To validate the numerical results, an experimental lab prototype that can deliver 100 watts to the load was designed and implemented.The complete design of the circuit is shown in Figure 7. A ferrite core type E is used to design coupled inductors, and the number of turns is calculated using the approach proposed in [57]. Values of the different circuit elements are given in Table 2. The current in the primary coil is measured with non-inductive shunt-resistance $r_{shunt}$ (LTO050FR0100FTE3) and then with an instrumentation amplifier $I{C}_1$; the output voltage is measured through a voltage divider consisting of $R_a$ and $R_b$. The signal generated from the voltage divider feeds amplifier $I{C}_1$. The MOSFET is an $IRFP260N$ with low internal resistance. Finally, two ultrafast diodes $RHRP30120$ ($D_1$ and $D_2$) are used.

The controller is applied using operational amplifiers ($I{C}_2$). The compensation ramp and clock signals are generated using an $LM555$($I{C}_4$). The amplitude of the compensation ramp is adjusted with a span resistor $R_{span}$, and $V_B$ compensates for the offset. Constants $k_p$ and $k_i$ are associated with the PI controller and are obtained from $R_2$, $R_3$, $R_4$ and $C_3$. The measured signals are scaled to $0.196$ from voltage gains ($A_{g_1}$ and $A_{g_2}$). Constant $G_v$ is given by voltage divider $R_b/(R_a+R_b)$.

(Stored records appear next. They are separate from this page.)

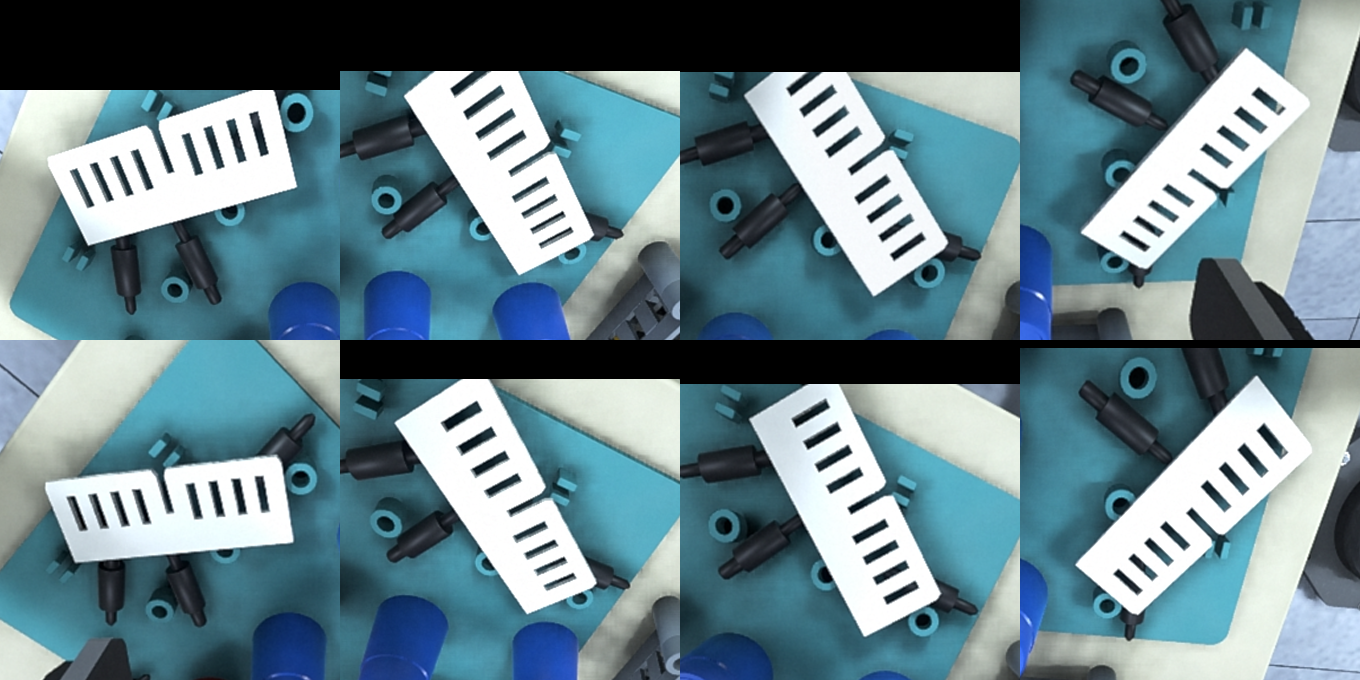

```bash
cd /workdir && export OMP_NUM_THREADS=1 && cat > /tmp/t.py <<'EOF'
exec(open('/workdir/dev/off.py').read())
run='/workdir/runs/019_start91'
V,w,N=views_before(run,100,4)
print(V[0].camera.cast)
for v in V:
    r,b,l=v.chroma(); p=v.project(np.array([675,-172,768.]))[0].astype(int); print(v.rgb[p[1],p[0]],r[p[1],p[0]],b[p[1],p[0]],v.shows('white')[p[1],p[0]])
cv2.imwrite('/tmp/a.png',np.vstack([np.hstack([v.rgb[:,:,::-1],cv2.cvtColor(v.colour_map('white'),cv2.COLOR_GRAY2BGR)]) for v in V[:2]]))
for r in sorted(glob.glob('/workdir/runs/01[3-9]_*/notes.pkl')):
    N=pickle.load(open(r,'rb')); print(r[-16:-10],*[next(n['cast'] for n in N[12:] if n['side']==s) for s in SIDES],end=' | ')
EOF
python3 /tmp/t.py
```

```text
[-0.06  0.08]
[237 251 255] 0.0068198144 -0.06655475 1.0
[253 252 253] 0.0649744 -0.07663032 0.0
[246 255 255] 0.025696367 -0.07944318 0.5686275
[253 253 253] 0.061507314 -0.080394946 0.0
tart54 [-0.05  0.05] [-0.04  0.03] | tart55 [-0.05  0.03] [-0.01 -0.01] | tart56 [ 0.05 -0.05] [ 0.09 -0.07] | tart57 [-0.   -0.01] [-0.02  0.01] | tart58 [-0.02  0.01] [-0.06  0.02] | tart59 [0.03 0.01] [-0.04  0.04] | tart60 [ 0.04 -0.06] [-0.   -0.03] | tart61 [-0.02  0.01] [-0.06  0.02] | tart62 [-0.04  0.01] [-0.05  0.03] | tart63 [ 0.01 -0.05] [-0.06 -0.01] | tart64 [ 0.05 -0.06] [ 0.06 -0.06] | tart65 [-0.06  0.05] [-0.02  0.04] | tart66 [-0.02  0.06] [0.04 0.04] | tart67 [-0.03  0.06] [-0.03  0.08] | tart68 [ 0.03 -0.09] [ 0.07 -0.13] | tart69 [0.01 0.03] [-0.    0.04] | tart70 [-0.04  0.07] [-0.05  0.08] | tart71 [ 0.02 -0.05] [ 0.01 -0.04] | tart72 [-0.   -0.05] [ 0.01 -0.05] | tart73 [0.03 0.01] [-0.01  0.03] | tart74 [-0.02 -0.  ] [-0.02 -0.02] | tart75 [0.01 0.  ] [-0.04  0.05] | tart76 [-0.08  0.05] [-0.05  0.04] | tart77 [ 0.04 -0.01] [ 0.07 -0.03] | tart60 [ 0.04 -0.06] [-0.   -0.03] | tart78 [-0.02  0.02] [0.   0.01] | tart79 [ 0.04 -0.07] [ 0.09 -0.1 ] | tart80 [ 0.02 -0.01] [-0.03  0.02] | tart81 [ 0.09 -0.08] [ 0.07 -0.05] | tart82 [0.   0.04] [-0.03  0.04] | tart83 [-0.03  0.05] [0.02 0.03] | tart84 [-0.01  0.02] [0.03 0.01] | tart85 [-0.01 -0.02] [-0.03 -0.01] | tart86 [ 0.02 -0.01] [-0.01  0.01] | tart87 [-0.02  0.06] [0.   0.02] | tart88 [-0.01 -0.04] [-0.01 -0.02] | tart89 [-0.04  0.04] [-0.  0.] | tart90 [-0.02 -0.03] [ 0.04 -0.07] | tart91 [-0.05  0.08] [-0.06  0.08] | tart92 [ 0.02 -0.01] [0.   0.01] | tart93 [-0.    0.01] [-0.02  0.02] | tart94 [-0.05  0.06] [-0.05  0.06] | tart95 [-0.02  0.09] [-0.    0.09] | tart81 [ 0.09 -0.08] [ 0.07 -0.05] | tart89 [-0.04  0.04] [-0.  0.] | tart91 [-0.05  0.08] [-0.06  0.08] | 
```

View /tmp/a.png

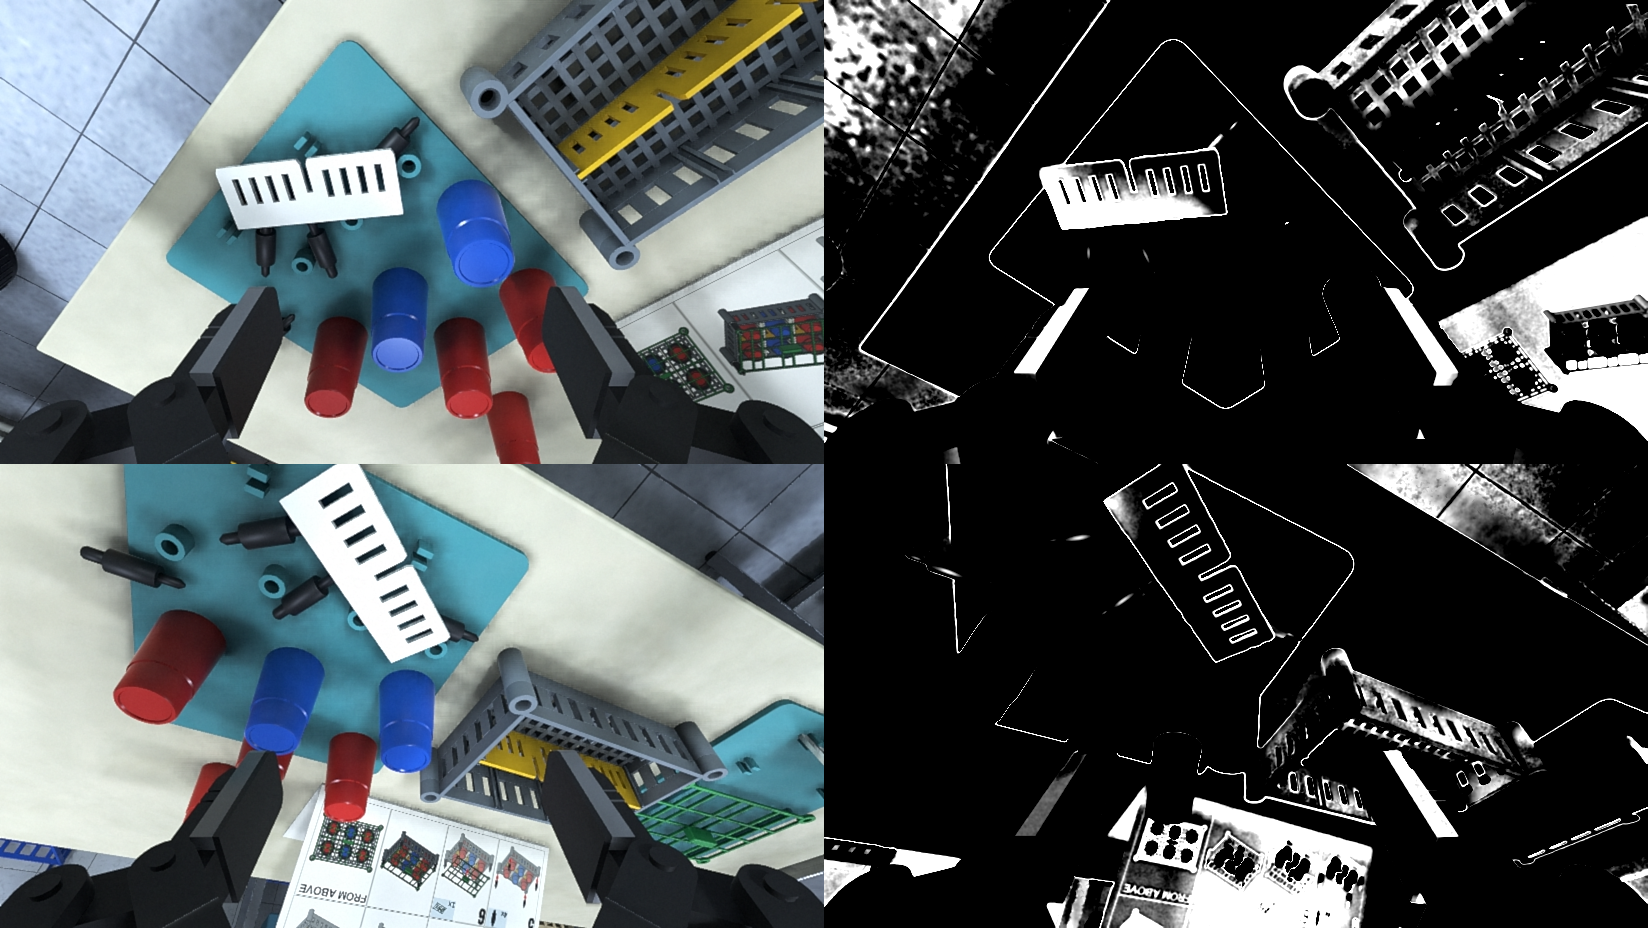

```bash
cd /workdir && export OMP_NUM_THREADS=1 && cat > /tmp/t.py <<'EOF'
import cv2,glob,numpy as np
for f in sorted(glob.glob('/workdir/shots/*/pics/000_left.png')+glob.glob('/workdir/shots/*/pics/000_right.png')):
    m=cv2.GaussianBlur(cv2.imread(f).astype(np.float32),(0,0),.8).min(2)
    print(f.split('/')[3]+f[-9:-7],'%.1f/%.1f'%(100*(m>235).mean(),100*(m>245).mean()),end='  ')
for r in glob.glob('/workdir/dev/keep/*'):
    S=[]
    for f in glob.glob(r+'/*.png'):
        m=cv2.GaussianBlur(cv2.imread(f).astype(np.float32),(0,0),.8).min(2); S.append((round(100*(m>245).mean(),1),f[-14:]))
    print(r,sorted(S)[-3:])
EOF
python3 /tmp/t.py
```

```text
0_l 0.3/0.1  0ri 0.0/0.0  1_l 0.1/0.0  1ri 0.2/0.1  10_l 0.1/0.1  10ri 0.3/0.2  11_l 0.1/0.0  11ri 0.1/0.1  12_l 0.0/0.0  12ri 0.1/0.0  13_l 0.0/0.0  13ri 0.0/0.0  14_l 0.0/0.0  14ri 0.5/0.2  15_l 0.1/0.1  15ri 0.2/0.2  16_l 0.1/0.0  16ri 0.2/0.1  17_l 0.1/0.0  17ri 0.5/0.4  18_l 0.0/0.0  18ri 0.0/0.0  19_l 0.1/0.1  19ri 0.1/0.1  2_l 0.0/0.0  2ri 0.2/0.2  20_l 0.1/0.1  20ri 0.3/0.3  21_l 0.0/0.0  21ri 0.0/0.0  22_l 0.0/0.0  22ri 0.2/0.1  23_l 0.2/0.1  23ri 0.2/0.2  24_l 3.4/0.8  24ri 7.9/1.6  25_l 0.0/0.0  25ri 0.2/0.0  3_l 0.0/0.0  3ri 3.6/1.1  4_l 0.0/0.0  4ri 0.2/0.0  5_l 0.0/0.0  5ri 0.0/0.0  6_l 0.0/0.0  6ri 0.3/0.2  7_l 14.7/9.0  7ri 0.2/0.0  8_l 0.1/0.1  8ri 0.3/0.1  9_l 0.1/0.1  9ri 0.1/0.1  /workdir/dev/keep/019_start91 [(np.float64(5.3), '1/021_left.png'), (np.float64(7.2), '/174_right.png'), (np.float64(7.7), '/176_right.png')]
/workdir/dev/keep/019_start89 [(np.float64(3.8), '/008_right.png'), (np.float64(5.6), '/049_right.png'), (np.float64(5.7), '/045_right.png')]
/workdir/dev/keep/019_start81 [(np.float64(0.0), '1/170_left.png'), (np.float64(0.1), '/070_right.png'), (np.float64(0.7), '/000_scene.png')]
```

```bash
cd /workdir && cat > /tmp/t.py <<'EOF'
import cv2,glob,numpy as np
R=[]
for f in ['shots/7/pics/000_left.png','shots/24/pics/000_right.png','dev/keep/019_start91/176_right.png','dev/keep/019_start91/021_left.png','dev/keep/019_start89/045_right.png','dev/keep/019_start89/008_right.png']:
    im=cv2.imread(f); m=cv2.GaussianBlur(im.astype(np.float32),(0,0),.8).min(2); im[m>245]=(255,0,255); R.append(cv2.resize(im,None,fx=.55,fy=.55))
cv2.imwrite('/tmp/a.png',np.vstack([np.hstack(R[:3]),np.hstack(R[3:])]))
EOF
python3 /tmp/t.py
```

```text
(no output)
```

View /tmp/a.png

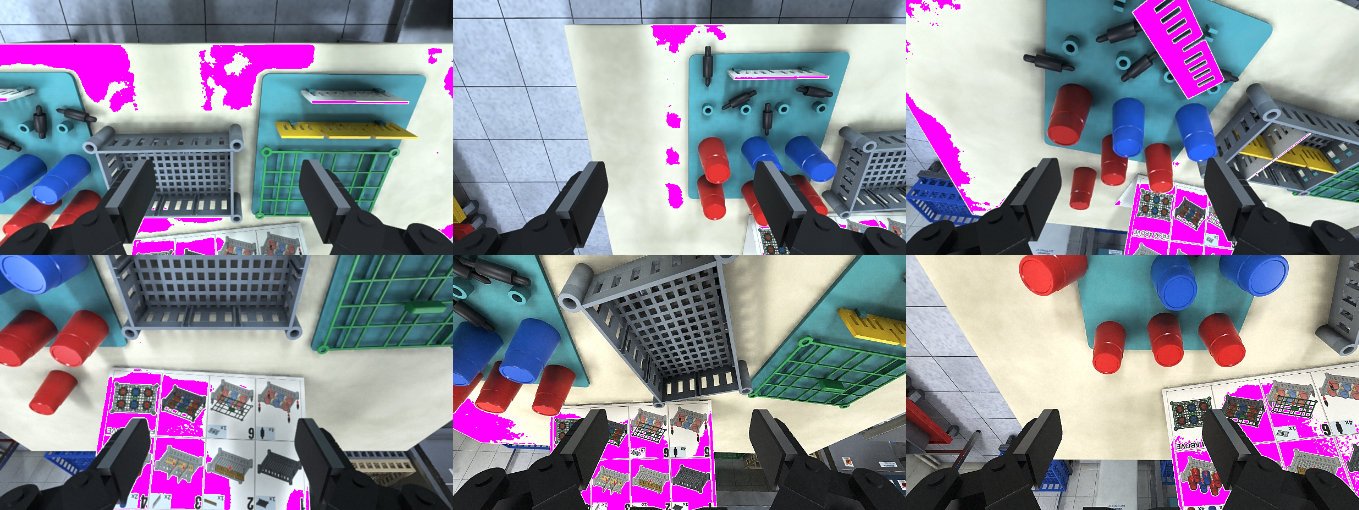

Four experiments employed to validate the results shown in the previous section were carried out. All figures of the experimental results show reference current $I_c^{*}$, primary coil current $i_p$, secondary coil current $i_s$ and output voltage $V_{out}$. Therefore, the output voltage and current in the secondary coil are scaled by a factor of 10. The reference current and the current in the primary coil are scaled by a factor of $0.196$, as mentioned above.

For $V_{ref}=100$ V (the load resistance is fixed at $R=200\Omega$; see Table 2), two values of slope compensation are tuned: $A_r=1.8$ A and $A_r=2.2$ A. When $A_r=1.8$ A, the limit set is a Period-2 orbit, as is shown in Figure 8a, but when the ramp compensation increases to $A_r=2.2$ A, it converts to a Period-1 orbit (Figure 8b).

For the second experiment, $V_{ref}=120$ V. In a similar way, two values of slope compensation are tuned: $A_r=3$ A and $A_r=3.4$ A. The behaviors of $I_c^{*}$, $i_p$, $i_s$ and $V_{out}$ are shown in Figure 9a,b. For $A_r=3$ A, a high-period orbit appears, and for $A_r=3.4$ A, the Period-1 orbit is stable. These results complement information provided by Equation (28), and the formula can be used to tune the slope of the compensation ramp.

5. Conclusions

This paper enhances the knowledge of the controller design for a boost-flyback converter, which is currently a topic of study.

To achieve high gains with a stable Period-1 orbit when a boost-flyback converter is used, it is necessary to add a compensation ramp to the design. In this work, an analytical expression for computing the value of the compensation ramp slope is presented and mathematically proven. For gains of greater than six, the approach given in this paper has an error of less than $5\%$.

In general, the results of the equation derived from our computations agree with those of experiments, with minor discrepancies in exact solutions observed for gains of less than six, mainly because certain assumptions are too strong to apply to the real system, and these are not included in the model for the sake of simplicity. This difference is negligible for high step-up gains, for which our approach offers the major benefit of using a formula that guarantees stability while preventing overcompensation and the use of very complex computations.